Mais selon des témoins sur place, la caserne n’est pas entièrement contrôlée par l’armée.


Les violences ont fait 54 morts à travers le pays, en majorité des civils, selon un bilan provisoire de l’OSDH.


 
3 commentaires
  • André Lemay - Inscrit 10 septembre 2012 08 h 10

    Une question, non, une requête

    Pourquoi, ne nous expliquez-vous pas qui est cette agence (OSDH) que vous citez souvent.
    Qui la compose, où est-elle basée, qui la finance.
    Enfin tous ces renseignements qui sont utile pour nous, afin de mieux savoir qui parle et au nom de qui ou quoi.

    • Mathieu des Ormeaux - Inscrit 10 septembre 2012 18 h 08

      Au cas où on ne te répondrait pas (et si Le Devoir a bien la gentillesse de permettre à mon commentaire d'être lu):

      L'OSDH jouit d'une réputation assez enviable auprès de la presse occidentale. M. Rami Abdel Rahmane, basé à Londres, affirme avoir fondé l'organisme en 2006 "...parce que je voulais faire quelque chose pour mon pays." Il fournit, par le biais des agences de presse Reuters, Associated Press (AP) et l'AFP, les bilans des affrontements et les récits de l'opposition armée.

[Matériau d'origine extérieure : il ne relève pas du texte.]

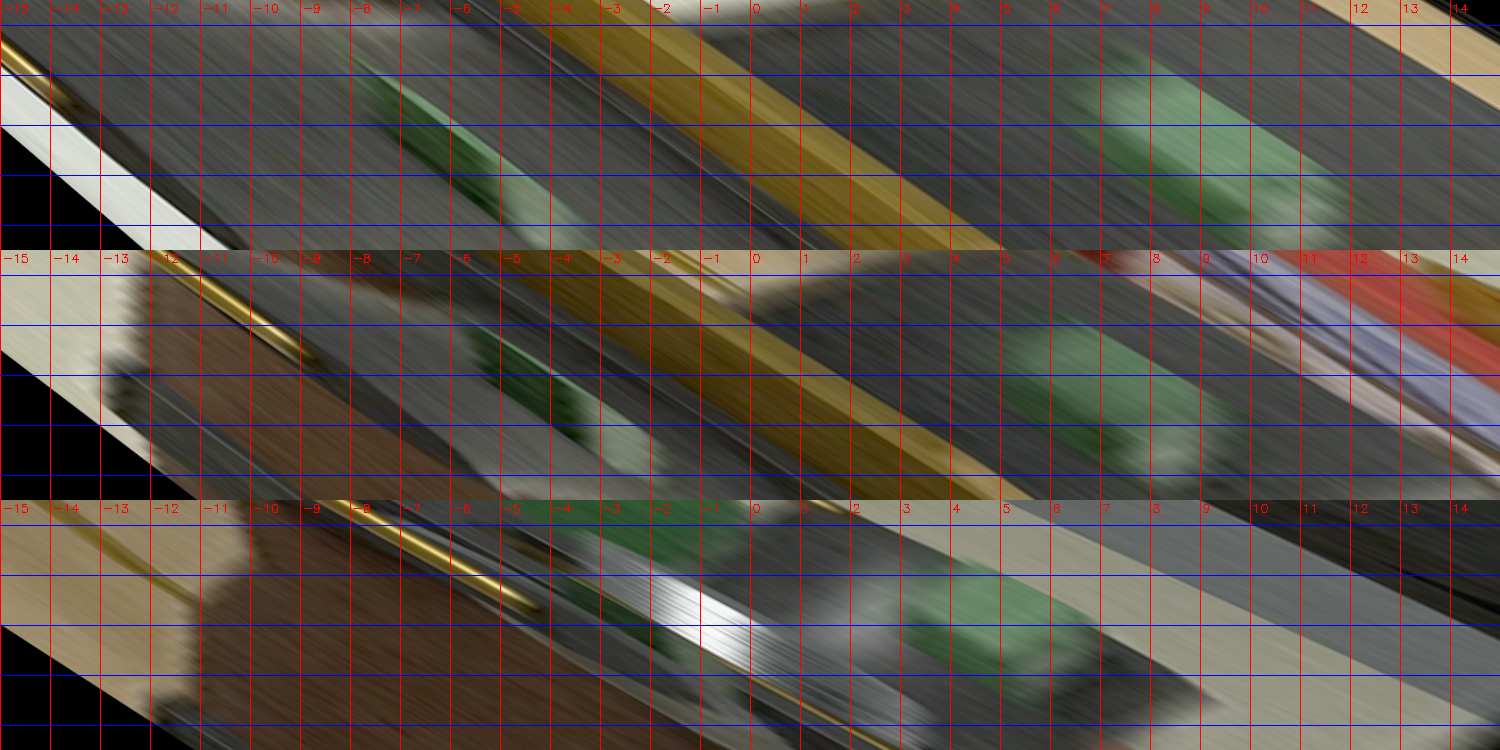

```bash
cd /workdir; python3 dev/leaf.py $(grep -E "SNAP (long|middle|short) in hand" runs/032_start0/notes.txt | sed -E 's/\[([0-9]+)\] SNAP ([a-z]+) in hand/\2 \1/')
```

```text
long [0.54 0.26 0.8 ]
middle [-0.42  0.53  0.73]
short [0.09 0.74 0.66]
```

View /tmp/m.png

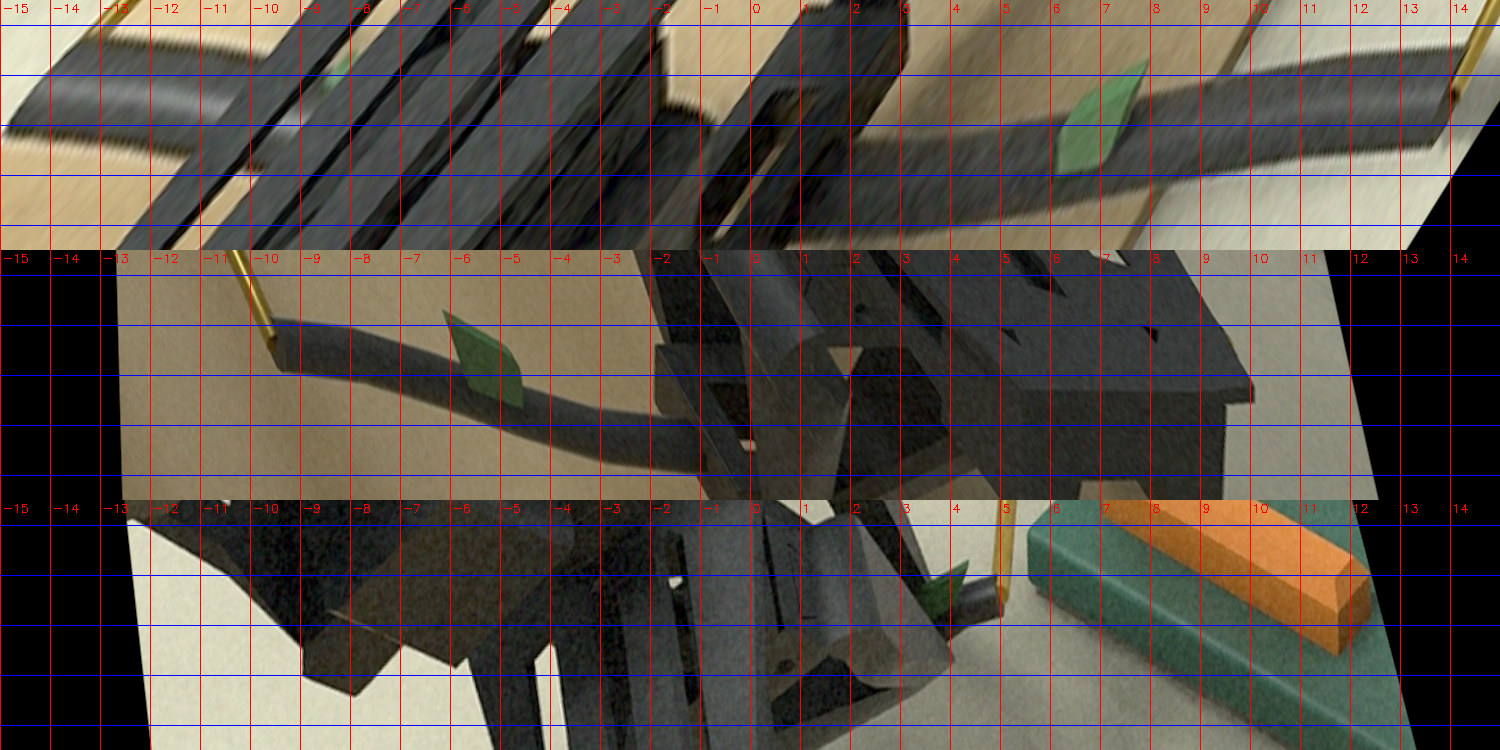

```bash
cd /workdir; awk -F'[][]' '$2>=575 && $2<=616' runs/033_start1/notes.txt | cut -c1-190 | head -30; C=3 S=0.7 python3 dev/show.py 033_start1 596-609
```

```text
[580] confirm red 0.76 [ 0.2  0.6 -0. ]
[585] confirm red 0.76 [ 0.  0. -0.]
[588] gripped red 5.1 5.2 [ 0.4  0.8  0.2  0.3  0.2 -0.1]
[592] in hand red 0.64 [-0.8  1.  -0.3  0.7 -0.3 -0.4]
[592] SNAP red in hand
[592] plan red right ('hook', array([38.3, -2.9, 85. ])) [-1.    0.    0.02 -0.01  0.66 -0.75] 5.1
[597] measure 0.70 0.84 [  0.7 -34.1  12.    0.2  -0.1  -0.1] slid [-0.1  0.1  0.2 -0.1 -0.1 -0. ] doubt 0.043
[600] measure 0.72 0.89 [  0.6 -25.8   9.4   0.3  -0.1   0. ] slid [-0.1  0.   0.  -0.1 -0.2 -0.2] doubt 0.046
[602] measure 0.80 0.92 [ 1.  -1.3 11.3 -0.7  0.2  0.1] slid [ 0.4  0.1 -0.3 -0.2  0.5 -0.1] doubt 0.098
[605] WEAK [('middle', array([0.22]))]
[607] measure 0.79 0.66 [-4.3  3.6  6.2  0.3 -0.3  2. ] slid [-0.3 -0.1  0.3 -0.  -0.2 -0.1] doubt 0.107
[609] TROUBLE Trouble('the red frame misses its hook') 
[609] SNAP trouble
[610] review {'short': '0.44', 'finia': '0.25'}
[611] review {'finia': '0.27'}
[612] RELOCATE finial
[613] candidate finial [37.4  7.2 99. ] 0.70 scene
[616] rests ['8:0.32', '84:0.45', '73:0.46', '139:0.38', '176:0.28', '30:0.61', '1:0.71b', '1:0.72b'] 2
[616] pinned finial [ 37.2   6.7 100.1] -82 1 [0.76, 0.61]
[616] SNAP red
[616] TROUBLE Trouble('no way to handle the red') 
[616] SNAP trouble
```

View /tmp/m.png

      Comment, aidé d'un simple secrétaire, peut-il obtenir et vérifier quasiment en temps réel les chiffres (morts et blessés) des affrontements militaires aux quatre coins du pays? "Mais j'ai deux cents correspondants bénévoles en Syrie, en Egypte, en Turquie et au Liban."

  • Mathieu des Ormeaux - Inscrit 10 septembre 2012 19 h 22

    OSDH, Source Infaillible?

    Syrie, champ de bataille médiatique (Le Monde diplomatique)

    Le rédacteur en chef de l'antenne de Nicosie, à Chypre, où sont centralisées les dépêches sur le Proche-Orient, reconnaît néanmoins que "nos journalistes n'ont pratiquement aucun contact avec les correspondants de cette organisation sur le terrain". À l'AFP, certains ne cachent pas leur malaise: "Nous savons parfaitement que l'OSDH n'est pas fiable", déplore un grand reporter du service international. "Mais nous continuons quand même à diffuser ses chiffres." Quand on interroge la direction, sa réponse est toujours la même: "Vous avez probablement raison, mais les autres agences font la même chose. Et notre secteur est très concurrentiel."

    Fin Juillet, Amnesty International dénombrait douze mille tués, contre dix-neuf mille pour l'OSDH. La rigueur dont prétend faire preuve l'organisation non gouvernementale contraste avec les chiffres avancés par M. Abdel Rahmane. Surtout, elle n'est pas compatible avec la dictature de l'instantané qui conditionne l'économie médiatique, et en particulier ses réseaux numériques.